От грома первая перекрестилась Софья, оставшаяся до самого появления Чацкого, когда Молчалин уже ползал у ног ее, все той же бессознательной Софьей Павловной, с той же ложью, в какой ее воспитал отец, в какой он прожил сам, весь его дом и весь круг. Еще не опомнившись от стыда и ужаса, когда маска упала с Молчалина, она прежде всего радуется, что «ночью все узнала, что нет укоряющих свидетелей в глазах!»
А нет свидетелей, следовательно, все шито да крыто, можно забыть, выйти замуж, пожалуй, за Скалозуба, а на прошлое смотреть…
Да никак не смотреть. Свое нравственное чувство стерпит, Лиза не проговорится, Молчалин пикнуть не смеет. А муж? Но какой же московский муж, «из жениных пажей», станет озираться на прошлое!
Это и ее мораль, и мораль отца, и всего круга. А между тем Софья Павловна индивидуально не безнравственна: она грешит грехом неведения, слепоты, в которой жили все, —
Свет не карает заблуждений,
Но тайны требует для них!
В этом двустишии Пушкина выражается общий смысл условной морали. Софья никогда не прозревала от нее и не прозрела бы без Чацкого никогда, за неимением случая. После катастрофы, с минуты появления Чацкого оставаться слепой уже невозможно. Его суда ни обойти забвением, ни подкупить ложью, ни успокоить – нельзя. Она не может не уважать его, и он будет вечным ее «укоряющим свидетелем», судьей ее прошлого. Он открыл ей глаза.

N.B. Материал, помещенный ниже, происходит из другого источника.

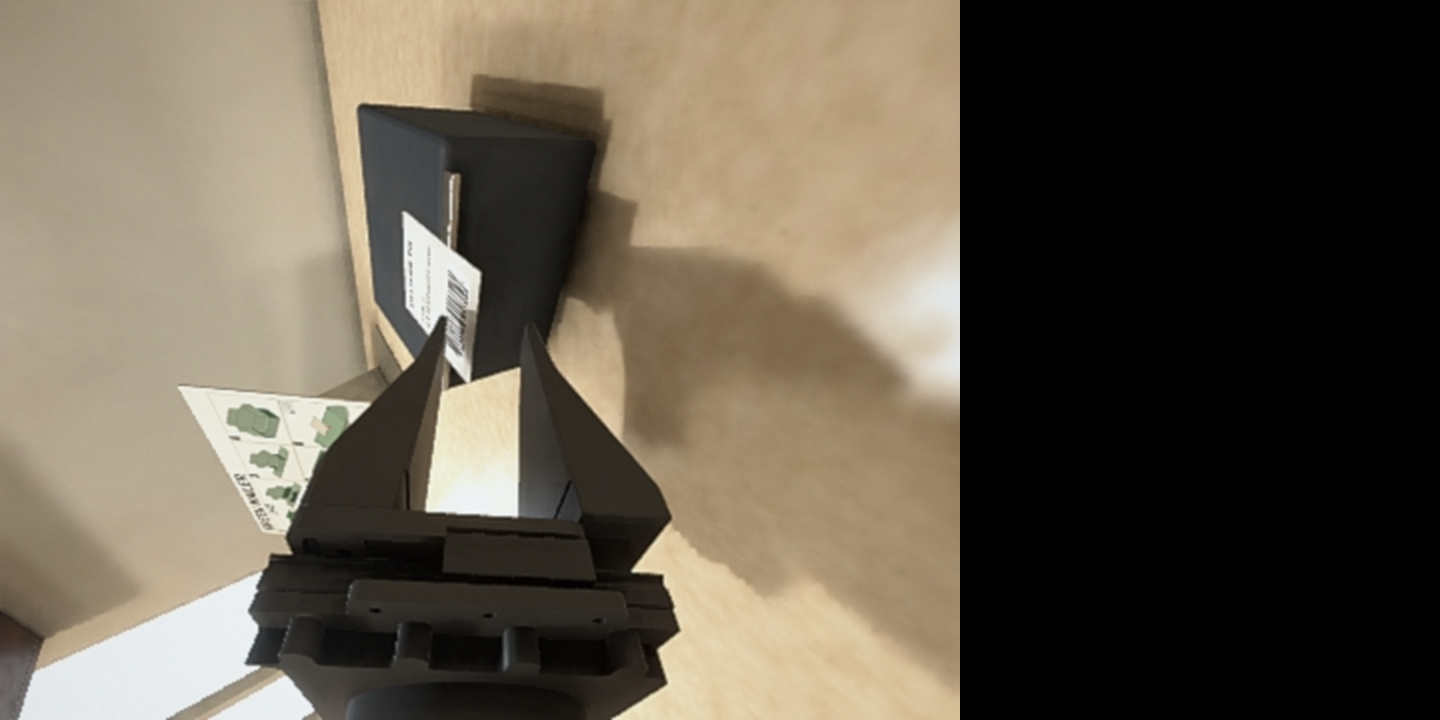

До него она не сознавала слепоты своего чувства к Молчалину и даже, разбирая последнего, в сцене с Чацким, по ниточке, сама собой не прозрела на него. Она не замечала, что сама вызвала его на эту любовь, о которой он, дрожа от страха, и подумать не смел. Ее не смущали свидания наедине ночью, и она даже проговорилась в благодарности к нему в последней сцене за то, что «в ночной тиши он держался больше робости во нраве!» Следовательно, и тем, что она не увлечена окончательно и безвозвратно, она обязана не себе самой, а ему!
Наконец, в самом начале, она проговаривается еще наивнее перед горничной.
Подумаешь, как счастье своенравно, —
говорит она, когда отец застал Молчалина рано утром у ней в комнате, —
Бывает хуже – с рук сойдет!
А Молчалин просидел у нее в комнате целую ночь. Что же разумела она под этим «хуже»? Можно подумать бог знает что: но honny soit qui mal y pense![3] Софья Павловна вовсе не так виновна, как кажется.
Это – смесь хороших инстинктов с ложью, живого ума с отсутствием всякого намека на идеи и убеждения, путаница понятий, умственная и нравственная слепота – все это не имеет в ней характера личных пороков, а является, как общие черты ее круга. В собственной, личной ее физиономии прячется в тени что-то свое, горячее, нежное, даже мечтательное. Остальное принадлежит воспитанию.
Французские книжки, на которые сетует Фамусов, фортепиано (еще с аккомпанементом флейты), стихи, французский язык и танцы – вот что считалось классическим образованием барышни. А потом «Кузнецкий мост и вечные обновы», балы, такие, как этот бал у ее отца, и это общество – вот тот круг, где была заключена жизнь «барышни». Женщины учились только воображать и чувствовать и не учились мыслить и знать. Мысль безмолвствовала, говорили одни инстинкты. Житейскую мудрость почерпали они из романов, повестей – и оттуда инстинкты развивались в уродливые, жалкие или глупые свойства: мечтательность, сентиментальность, искание идеала в любви, а иногда и хуже.